Dit fenomeen van aangedikte prijzen was (en is) realistisch omdat na de vrijmaking van de energiemarkt bijna alle productiecapaciteit in handen was van de voormalige monopolistische energiebedrijven. Ook nu nog bezit in België één partij driekwart van alle thermische energiecentrales. Deze bedrijven konden zo de werkelijke productiekostprijs toedekken, er waren toch geen concurrenten die konden aantonen dat het ook goedkoper kon. Ook het Don Corleone syndroom lag op de loer: door hun overwicht kunnen deze giganten de markt een aanbod doen dat ze niet kunnen weigeren.

Ook nu nog bezit in België één partij driekwart van alle thermische energiecentrales.

De marginale kostprijs dekt dus echter niet de volledige productiekost van de aangeboden hoeveelheid elektriciteit. Producenten hebben ook vaste kosten, zoals de kapitaalsafschrijving van hun investering in de elektriciteitscentrale. Dit is zeker het geval voor de producenten met een lage of zelfs afwezige brandstofkost, zoals kernenergie of hernieuwbare energie. Mochten zij enkel de marginale kostprijs ontvangen zouden ze niet uit de kosten komen. Voor deze producenten zou er dan ook geen enkele reden zijn om deel te nemen aan het beursplatform.

Het ontwerp van het beursplatform biedt ook hier echter een oplossing. De spelregels dicteren dat de beurs éénmaal per dag een zogenaamde afsluiting of clearing maakt. Het platform rangschikt hierbij alle aanbiedingen om elektriciteit te produceren volgens stijgende kostprijs, en alle vragen om elektriciteit aan te kopen volgens dalende kostprijs. Dit noemt men de aanbodcurve, respectievelijk de vraagcurve. Op een bepaald punt snijden vraag en aanbod elkaar. Dit punt noemt men de marktprijs.

De bovenstaande figuur toont een mogelijke aanbodcurve. De positie van de fossiele centrales ten opzichte van elkaar kan echter continu wijzigen op basis van brandstofkosten en de prijs van CO2 emissierechten.
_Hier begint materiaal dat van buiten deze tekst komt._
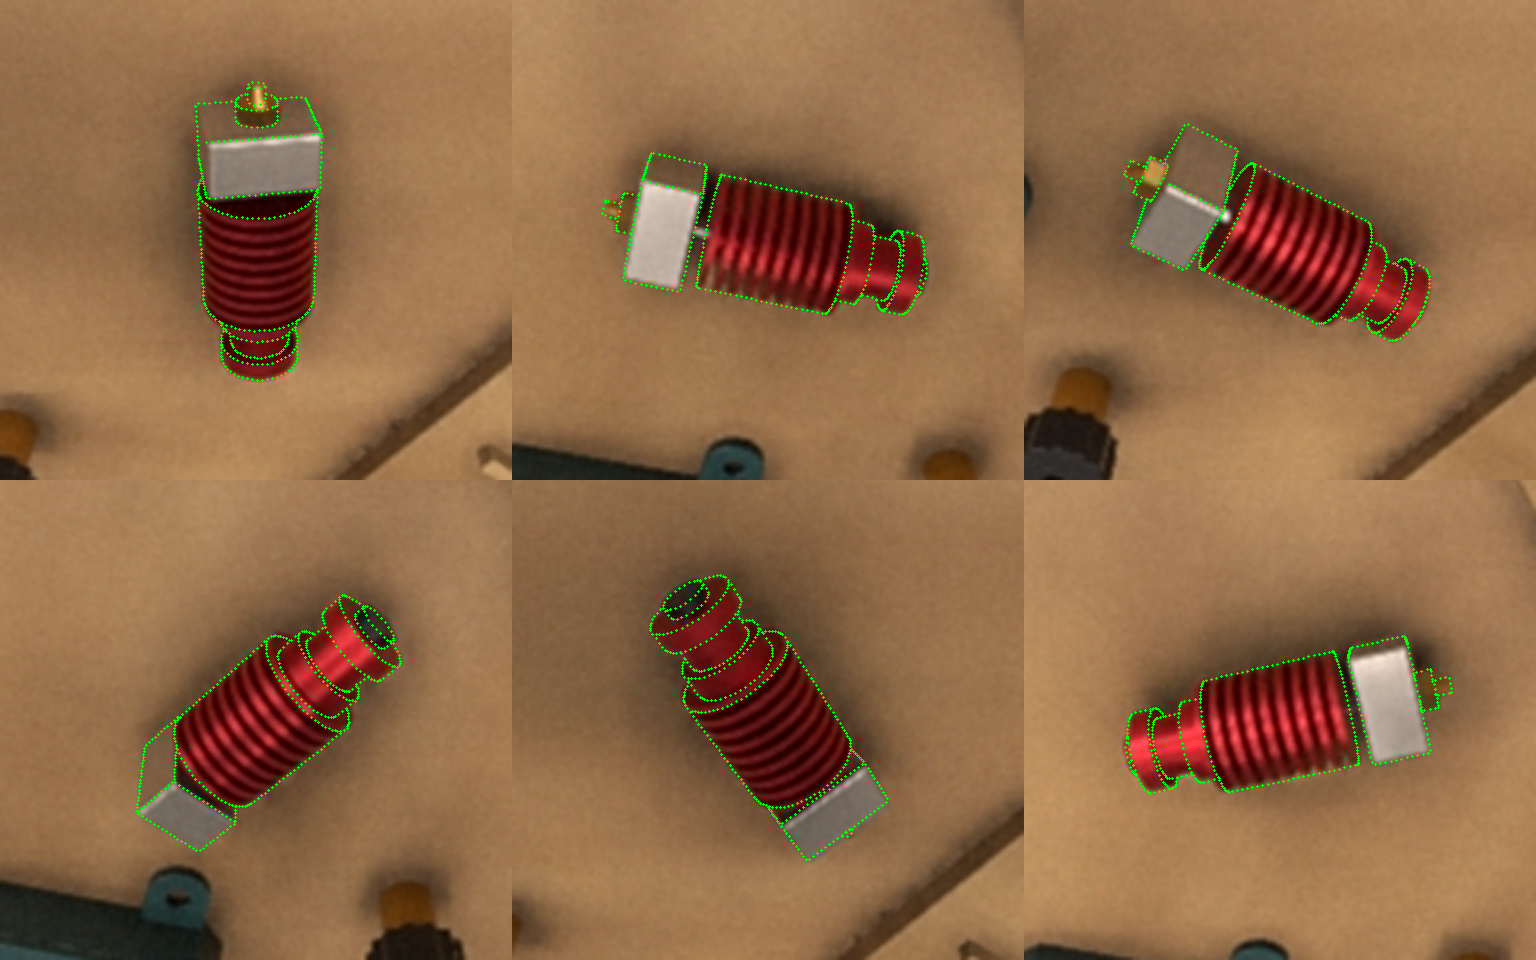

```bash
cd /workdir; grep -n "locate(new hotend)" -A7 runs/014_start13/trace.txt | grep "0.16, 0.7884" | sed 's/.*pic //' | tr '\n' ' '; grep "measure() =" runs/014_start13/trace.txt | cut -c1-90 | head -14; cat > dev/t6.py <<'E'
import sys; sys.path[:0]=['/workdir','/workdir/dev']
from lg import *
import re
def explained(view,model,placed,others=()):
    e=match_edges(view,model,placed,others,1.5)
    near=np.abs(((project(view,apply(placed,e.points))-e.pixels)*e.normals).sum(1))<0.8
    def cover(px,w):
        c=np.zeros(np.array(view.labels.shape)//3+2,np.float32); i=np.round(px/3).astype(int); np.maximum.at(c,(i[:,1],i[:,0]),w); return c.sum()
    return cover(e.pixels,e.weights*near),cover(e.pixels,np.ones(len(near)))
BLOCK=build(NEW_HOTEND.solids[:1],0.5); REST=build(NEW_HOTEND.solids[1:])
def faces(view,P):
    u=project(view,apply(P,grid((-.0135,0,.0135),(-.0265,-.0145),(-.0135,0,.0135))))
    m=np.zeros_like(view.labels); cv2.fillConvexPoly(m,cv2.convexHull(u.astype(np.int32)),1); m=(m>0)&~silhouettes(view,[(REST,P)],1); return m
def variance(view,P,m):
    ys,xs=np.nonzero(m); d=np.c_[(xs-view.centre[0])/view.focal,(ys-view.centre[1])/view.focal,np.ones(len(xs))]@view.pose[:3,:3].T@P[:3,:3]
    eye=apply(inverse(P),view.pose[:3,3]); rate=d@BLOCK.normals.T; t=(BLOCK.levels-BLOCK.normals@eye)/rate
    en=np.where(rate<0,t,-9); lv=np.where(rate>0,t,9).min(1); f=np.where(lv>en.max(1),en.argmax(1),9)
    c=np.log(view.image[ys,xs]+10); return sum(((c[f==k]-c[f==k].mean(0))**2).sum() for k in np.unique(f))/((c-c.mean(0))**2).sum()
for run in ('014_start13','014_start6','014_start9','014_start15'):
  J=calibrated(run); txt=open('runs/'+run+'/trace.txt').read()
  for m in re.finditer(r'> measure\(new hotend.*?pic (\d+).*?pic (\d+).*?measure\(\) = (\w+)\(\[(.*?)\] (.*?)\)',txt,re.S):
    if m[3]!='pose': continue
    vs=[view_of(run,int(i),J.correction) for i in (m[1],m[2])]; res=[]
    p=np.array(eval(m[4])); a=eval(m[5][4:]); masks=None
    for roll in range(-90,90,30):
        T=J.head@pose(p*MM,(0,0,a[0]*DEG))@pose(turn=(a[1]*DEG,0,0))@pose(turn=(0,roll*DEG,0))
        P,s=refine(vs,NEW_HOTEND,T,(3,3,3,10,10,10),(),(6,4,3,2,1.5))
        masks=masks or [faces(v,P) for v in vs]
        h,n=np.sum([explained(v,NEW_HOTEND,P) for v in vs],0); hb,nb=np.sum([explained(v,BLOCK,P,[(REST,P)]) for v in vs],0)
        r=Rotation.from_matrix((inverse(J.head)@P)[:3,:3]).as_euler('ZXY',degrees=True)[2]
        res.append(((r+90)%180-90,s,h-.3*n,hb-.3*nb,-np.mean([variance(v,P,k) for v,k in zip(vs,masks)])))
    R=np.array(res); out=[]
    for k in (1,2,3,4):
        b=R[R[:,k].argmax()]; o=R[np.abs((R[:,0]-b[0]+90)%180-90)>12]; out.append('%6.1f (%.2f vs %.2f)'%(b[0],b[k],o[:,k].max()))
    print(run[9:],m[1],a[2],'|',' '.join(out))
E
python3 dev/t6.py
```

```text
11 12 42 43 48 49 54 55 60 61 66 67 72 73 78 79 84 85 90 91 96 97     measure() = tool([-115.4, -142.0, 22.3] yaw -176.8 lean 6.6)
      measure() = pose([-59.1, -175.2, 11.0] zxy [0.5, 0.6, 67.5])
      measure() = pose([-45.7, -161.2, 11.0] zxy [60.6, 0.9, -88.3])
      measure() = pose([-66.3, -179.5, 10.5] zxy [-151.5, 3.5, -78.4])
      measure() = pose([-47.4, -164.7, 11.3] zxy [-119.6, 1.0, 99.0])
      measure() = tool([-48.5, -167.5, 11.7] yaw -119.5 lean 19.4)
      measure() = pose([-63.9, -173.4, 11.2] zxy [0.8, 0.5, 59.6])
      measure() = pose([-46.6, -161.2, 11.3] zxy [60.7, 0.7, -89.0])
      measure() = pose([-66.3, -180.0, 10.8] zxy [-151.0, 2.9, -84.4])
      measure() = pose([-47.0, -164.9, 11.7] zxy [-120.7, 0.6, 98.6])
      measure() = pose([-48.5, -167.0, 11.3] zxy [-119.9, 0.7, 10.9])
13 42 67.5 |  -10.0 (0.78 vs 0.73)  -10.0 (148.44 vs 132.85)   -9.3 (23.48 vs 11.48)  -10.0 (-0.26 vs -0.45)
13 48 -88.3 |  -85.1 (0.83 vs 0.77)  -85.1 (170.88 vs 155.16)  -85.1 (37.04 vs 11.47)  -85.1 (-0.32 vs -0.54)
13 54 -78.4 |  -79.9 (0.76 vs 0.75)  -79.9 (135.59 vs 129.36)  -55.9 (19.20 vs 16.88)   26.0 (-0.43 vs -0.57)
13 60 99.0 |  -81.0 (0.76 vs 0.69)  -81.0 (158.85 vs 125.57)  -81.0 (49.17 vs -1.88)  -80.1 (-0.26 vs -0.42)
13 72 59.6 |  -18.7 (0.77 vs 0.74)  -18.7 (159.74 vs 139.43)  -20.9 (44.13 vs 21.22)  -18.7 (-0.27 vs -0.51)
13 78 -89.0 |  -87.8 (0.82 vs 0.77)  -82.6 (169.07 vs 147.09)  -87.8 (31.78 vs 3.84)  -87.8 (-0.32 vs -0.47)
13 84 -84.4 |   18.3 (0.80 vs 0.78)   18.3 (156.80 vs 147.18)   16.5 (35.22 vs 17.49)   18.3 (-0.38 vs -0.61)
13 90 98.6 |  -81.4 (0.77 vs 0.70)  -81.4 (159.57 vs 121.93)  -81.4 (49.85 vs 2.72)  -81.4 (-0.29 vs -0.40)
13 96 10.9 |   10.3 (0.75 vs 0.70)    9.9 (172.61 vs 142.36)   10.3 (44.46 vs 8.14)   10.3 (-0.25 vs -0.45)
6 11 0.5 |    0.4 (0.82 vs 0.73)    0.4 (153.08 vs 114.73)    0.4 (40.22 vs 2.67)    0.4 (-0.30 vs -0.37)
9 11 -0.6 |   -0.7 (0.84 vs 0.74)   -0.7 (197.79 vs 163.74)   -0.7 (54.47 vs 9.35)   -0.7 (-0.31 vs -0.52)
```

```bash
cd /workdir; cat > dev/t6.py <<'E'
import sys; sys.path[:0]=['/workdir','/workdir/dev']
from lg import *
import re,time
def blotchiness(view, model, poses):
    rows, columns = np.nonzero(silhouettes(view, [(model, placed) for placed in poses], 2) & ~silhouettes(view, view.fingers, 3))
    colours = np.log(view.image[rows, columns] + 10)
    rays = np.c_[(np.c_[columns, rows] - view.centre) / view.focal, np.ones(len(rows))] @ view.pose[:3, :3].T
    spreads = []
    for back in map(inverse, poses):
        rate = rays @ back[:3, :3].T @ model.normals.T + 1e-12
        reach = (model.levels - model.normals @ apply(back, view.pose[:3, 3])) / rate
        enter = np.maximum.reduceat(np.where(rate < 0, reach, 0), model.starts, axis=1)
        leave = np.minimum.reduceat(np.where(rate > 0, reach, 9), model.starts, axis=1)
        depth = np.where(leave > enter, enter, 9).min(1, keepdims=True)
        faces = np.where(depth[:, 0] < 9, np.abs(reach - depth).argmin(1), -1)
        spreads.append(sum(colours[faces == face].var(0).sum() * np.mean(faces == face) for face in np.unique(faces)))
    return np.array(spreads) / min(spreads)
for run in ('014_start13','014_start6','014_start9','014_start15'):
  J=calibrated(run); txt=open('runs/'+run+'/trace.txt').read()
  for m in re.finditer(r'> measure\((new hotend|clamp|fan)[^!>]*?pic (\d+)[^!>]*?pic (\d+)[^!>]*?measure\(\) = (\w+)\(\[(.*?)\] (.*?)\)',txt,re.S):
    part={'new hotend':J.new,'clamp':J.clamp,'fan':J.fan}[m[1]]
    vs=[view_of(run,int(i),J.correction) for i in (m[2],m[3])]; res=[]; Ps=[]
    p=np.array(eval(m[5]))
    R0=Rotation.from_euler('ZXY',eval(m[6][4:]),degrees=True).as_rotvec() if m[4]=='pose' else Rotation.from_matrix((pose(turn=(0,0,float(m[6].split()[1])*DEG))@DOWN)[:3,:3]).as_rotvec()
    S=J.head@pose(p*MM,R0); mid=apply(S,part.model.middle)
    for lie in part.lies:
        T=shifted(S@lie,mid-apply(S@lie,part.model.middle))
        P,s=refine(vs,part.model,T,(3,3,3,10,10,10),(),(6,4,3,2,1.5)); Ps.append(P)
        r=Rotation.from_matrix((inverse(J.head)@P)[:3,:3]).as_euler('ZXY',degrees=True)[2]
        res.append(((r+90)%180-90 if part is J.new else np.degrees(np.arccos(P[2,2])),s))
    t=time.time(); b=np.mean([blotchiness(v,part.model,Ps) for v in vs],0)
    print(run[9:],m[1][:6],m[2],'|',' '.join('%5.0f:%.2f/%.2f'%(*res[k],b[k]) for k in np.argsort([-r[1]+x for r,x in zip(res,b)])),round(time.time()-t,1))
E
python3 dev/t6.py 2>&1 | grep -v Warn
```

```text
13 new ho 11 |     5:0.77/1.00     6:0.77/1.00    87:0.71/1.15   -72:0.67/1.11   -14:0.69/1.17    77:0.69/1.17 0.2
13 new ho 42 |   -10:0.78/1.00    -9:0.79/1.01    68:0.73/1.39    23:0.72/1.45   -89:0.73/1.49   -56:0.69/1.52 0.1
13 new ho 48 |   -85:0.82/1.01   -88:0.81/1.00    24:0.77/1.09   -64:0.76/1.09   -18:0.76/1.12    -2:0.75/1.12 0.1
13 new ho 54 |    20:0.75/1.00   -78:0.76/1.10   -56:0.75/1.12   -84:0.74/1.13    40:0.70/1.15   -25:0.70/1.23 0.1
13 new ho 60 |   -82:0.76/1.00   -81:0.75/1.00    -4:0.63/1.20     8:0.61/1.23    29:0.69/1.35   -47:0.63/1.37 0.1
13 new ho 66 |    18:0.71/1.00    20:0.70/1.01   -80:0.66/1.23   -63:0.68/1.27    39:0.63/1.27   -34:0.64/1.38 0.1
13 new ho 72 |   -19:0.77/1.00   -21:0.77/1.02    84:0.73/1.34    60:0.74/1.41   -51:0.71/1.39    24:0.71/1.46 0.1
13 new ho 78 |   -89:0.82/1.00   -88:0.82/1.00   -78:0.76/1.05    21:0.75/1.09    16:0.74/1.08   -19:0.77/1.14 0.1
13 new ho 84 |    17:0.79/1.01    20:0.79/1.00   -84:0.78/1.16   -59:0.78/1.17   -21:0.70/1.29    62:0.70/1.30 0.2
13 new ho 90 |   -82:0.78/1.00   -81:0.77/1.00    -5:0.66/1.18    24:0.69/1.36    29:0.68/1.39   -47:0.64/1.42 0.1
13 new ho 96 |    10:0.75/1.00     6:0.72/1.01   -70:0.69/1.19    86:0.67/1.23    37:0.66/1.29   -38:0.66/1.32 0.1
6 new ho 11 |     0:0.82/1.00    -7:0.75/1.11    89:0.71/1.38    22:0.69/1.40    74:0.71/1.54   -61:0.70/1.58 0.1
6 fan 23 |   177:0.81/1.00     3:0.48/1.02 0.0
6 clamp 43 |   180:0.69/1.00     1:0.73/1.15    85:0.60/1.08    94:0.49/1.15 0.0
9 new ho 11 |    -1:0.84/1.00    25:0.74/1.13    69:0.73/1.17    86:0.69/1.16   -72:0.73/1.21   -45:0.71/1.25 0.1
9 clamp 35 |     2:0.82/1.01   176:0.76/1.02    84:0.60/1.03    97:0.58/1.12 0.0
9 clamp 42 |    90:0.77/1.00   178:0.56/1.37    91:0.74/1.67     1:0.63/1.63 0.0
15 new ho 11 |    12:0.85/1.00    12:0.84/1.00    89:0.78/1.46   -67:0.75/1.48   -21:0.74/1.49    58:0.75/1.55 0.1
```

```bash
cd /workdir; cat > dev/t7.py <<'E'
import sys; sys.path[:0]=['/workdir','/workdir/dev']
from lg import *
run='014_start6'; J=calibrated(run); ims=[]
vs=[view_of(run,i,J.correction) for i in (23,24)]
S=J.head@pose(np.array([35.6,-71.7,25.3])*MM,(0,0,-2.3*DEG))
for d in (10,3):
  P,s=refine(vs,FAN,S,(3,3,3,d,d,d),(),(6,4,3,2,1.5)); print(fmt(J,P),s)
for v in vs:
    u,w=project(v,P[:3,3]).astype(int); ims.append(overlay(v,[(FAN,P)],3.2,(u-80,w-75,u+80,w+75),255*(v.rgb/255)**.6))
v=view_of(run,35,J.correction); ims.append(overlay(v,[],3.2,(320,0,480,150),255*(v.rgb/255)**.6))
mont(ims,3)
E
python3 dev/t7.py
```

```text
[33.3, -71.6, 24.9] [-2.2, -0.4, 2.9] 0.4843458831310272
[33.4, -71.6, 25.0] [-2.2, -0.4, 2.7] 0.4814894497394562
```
De spelregels van het beursplatform dicteren dat alle producenten deze marktprijs ontvangen, ook al hebben ze elektriciteit aan een lagere prijs aangeboden. Producenten die een hogere prijs vroegen zien daarentegen hun aanbod verworpen worden: zij zullen geen elektriciteit kunnen verkopen. Deze regel heeft als effect dat producenten met een lage marginale kostprijs hun vaste kosten kunnen recupereren omdat ze een marktprijs ontvangen die hoger ligt dan hun marginale kostprijs. Bovendien motiveert het producenten om een aanbod tegen een zo laag mogelijke prijs te maken. Immers, als de prijs van hun aanbod bij de clearing boven de marktprijs zou blijken te liggen, dan wordt het verworpen en kunnen ze helemaal géén elektriciteit verkopen. Er ontstaat dus een neerwaartse prijsdruk.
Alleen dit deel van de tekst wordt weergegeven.